April 2026
Built from the intake you shared on WhatsApp. If anything below is off, reply on the thread and we'll fix it before the next phase (site blueprint + brand direction).
The Flour Girl by Anumeha is a baking business led by its founder, Anumeha, whose name sits in the brand itself. The naming pattern signals what most home-bakery brands signal in India: this is a personal practice first, a business second. Customers are not buying from a faceless kitchen, they're buying from Anumeha, and her name is on every box that goes out.
Beyond the name, the public footprint of the business is intentionally light. There is a Facebook page (facebook.com/TheFlourGirlbyAnumeha) but no published Instagram on the open web, no Google Business Profile, no JustDial listing, and no public address. That pattern usually means one of three things: the business runs primarily on word-of-mouth and WhatsApp, the business is early in its life and hasn't pushed for visibility yet, or the business is deliberately keeping order volume manageable. We don't yet know which of these applies. The next conversation with Anumeha will tell us.
This brief is being written before the website is built, so much of what follows is grounded in what the operator told us during intake plus what the brand name itself implies. Where a fact is genuinely unknown, this brief calls it out instead of inventing one. The reference site Anumeha asked us to draw inspiration from is cremecastle.in, a celebration-cakes brand pitched at the warm, design-led, mid-to-premium tier. We're using that pointer for visual rhythm and feel, not as a stand-in for The Flour Girl's actual catalog or positioning.

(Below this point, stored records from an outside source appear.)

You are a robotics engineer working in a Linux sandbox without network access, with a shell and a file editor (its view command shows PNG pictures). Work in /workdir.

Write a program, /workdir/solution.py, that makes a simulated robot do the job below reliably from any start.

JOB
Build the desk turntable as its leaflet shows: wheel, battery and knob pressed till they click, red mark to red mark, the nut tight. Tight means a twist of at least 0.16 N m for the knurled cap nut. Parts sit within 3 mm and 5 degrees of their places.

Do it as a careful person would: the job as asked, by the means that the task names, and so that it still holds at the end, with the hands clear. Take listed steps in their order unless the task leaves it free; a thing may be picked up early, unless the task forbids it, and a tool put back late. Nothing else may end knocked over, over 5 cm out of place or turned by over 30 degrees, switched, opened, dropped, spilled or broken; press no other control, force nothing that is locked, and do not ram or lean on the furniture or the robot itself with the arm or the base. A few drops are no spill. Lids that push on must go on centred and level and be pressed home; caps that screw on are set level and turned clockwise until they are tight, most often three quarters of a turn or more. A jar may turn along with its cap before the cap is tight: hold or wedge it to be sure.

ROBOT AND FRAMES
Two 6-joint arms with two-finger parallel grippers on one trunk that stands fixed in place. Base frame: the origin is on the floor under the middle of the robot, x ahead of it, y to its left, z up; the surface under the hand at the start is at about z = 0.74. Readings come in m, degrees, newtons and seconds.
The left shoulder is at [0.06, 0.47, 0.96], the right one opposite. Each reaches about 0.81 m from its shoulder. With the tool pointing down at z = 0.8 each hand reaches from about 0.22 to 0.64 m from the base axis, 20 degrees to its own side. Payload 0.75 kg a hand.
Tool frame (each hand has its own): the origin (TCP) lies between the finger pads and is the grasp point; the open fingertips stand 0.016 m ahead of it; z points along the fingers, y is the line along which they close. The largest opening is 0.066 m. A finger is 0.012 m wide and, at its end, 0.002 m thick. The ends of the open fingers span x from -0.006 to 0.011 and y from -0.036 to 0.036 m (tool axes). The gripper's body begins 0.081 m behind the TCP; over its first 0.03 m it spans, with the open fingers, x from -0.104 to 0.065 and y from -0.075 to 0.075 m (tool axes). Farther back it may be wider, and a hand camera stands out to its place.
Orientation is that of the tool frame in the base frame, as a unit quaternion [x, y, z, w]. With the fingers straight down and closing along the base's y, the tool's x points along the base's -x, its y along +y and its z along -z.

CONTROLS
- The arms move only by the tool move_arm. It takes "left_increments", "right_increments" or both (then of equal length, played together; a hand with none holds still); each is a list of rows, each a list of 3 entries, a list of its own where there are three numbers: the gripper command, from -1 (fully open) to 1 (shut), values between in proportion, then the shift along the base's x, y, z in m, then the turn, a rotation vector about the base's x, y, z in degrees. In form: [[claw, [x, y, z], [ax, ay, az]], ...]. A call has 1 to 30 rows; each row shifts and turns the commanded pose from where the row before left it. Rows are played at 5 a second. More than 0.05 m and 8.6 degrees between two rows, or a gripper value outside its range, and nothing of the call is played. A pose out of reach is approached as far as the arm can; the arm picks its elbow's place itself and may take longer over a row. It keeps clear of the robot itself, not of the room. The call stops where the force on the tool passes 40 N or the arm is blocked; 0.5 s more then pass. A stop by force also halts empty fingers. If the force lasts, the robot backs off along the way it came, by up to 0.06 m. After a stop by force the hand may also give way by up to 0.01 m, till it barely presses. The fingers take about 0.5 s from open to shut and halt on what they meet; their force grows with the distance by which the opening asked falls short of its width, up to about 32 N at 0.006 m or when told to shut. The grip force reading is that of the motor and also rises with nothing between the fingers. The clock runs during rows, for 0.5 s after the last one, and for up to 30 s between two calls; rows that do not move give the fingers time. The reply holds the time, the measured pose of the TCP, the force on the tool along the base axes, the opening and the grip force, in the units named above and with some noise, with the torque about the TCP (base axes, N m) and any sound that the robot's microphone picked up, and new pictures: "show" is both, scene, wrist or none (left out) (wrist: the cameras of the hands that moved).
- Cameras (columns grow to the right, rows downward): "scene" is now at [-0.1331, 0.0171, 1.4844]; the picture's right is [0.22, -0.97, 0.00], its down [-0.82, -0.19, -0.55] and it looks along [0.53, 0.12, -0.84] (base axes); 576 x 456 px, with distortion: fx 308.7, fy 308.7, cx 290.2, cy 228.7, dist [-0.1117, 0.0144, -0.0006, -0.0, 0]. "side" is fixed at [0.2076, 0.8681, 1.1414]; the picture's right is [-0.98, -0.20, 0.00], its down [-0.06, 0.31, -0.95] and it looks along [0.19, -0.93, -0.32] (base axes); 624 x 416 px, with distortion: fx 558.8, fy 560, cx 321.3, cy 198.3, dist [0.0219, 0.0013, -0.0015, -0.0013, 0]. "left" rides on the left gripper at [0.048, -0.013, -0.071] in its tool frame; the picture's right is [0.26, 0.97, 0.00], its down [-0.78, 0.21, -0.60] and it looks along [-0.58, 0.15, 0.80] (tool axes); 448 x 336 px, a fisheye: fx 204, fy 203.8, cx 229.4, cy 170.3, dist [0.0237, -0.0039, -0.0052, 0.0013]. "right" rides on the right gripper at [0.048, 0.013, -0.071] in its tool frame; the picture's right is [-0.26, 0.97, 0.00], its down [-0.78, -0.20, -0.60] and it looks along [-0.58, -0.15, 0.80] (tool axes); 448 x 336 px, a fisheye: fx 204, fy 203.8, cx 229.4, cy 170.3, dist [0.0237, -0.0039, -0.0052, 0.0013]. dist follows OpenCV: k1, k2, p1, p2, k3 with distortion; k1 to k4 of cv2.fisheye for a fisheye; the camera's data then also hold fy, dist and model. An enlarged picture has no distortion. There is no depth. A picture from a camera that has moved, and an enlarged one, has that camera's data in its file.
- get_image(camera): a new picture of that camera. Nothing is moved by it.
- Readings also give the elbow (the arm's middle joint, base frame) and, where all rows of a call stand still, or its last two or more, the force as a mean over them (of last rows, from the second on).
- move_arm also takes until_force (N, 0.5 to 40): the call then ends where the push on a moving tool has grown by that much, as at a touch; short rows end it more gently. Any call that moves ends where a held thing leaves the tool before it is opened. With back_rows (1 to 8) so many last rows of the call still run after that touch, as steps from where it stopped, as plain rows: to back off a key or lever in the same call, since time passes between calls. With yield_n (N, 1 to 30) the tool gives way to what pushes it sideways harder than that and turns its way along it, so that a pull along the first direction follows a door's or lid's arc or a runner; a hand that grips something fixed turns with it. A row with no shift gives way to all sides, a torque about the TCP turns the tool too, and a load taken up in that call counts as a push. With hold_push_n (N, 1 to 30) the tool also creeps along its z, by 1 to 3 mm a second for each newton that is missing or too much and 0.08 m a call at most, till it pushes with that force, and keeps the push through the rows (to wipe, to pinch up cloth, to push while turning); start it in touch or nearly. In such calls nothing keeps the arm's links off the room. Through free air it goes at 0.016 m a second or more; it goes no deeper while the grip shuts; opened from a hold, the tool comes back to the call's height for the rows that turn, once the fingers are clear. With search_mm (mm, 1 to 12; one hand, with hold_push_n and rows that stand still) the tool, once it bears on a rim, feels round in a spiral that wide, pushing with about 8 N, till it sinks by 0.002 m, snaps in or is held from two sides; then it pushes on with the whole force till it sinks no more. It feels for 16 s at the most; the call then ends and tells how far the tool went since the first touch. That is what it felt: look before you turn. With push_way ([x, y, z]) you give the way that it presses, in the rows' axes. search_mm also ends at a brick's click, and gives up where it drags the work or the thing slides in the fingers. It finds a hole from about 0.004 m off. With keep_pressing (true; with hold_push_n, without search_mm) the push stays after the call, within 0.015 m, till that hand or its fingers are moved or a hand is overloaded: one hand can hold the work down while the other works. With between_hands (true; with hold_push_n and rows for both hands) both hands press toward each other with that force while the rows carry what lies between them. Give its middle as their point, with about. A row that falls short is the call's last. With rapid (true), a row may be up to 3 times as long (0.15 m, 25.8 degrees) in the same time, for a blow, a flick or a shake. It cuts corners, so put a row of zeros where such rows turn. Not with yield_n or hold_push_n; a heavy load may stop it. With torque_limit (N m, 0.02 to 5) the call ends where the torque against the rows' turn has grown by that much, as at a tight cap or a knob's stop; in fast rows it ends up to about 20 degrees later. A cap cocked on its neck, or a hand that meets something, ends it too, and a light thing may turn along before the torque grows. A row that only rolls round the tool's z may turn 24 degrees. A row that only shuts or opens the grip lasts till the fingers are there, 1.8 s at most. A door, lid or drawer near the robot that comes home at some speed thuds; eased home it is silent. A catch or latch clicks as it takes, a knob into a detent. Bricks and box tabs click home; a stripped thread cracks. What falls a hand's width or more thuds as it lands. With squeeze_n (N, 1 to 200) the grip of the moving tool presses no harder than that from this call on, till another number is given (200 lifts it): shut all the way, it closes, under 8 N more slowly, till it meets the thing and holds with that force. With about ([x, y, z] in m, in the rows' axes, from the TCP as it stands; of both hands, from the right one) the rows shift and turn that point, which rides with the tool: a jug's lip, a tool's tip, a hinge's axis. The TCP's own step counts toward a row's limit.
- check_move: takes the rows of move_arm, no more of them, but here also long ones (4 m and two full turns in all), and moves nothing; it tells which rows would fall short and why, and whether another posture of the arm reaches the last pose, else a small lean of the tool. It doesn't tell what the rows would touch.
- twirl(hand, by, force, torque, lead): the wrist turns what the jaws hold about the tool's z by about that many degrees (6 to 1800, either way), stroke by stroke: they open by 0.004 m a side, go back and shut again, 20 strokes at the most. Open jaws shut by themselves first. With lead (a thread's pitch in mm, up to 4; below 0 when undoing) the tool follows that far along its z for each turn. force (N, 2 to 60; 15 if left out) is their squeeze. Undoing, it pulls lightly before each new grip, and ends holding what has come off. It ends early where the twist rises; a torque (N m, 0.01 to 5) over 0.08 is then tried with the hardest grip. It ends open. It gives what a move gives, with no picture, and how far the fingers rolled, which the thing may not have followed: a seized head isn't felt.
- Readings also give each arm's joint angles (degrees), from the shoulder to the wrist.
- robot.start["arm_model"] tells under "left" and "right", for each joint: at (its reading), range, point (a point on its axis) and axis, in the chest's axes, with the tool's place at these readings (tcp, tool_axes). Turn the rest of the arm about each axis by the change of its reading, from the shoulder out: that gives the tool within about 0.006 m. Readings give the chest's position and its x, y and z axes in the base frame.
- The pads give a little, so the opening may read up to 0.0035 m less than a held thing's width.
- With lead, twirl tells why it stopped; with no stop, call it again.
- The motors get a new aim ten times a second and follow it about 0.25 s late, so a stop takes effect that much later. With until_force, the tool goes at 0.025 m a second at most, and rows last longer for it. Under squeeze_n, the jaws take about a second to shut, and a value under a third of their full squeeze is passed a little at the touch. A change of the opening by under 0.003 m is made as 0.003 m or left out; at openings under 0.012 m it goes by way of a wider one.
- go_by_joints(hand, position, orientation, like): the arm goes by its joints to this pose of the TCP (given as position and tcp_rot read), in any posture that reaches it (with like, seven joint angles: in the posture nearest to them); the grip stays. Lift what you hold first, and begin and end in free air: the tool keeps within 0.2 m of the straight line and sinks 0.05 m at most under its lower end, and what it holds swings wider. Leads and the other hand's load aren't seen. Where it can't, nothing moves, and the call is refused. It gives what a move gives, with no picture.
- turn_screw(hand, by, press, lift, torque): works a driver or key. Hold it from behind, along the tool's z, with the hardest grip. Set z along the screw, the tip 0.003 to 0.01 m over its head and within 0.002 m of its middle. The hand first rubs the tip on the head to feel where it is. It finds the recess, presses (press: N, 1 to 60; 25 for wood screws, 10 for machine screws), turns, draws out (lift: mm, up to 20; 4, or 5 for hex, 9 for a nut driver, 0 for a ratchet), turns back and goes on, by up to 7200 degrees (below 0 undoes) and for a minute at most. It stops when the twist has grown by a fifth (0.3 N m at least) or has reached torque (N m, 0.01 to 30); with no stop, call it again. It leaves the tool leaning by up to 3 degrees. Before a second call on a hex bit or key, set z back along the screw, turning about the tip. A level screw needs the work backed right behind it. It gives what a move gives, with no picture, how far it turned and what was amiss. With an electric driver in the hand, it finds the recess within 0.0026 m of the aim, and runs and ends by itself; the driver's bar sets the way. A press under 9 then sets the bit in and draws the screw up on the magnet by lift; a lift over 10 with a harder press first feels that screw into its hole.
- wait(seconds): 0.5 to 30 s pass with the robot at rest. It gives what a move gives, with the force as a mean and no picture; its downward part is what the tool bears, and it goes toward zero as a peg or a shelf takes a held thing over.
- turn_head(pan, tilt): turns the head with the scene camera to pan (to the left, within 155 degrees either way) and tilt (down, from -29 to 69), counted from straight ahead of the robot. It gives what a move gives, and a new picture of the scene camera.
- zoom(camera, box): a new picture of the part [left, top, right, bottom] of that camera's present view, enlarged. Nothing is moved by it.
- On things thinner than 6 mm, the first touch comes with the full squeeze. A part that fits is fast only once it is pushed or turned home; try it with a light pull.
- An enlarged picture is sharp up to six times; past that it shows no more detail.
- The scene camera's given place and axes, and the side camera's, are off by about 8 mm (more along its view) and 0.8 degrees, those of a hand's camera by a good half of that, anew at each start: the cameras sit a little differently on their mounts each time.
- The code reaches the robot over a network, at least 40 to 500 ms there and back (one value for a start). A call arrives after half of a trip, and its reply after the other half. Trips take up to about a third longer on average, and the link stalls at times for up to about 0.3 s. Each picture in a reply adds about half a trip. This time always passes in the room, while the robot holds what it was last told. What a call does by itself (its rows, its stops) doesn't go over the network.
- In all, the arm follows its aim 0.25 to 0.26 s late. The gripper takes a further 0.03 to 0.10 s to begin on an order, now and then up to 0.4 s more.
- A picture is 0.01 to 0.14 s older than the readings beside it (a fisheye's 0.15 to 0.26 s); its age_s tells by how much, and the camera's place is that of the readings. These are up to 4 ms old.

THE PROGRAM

The intake names the business as a baking practice but does not enumerate the product list, so the catalog below is what we expect a brand named "The Flour Girl" to plausibly offer based on the reference site we were asked to model the feel against. Treat this as a placeholder catalog to be confirmed in the next conversation, not a final product list.
Likely categories (to be confirmed):
What we genuinely don't know yet, and which will shape the catalog:
The product page on the final site will be only as honest as the catalog Anumeha confirms. This is the single most important question to nail before we start building.
Indian home-bakery brands with a founder's first name in the title typically serve three overlapping audiences, and we expect The Flour Girl to be no different.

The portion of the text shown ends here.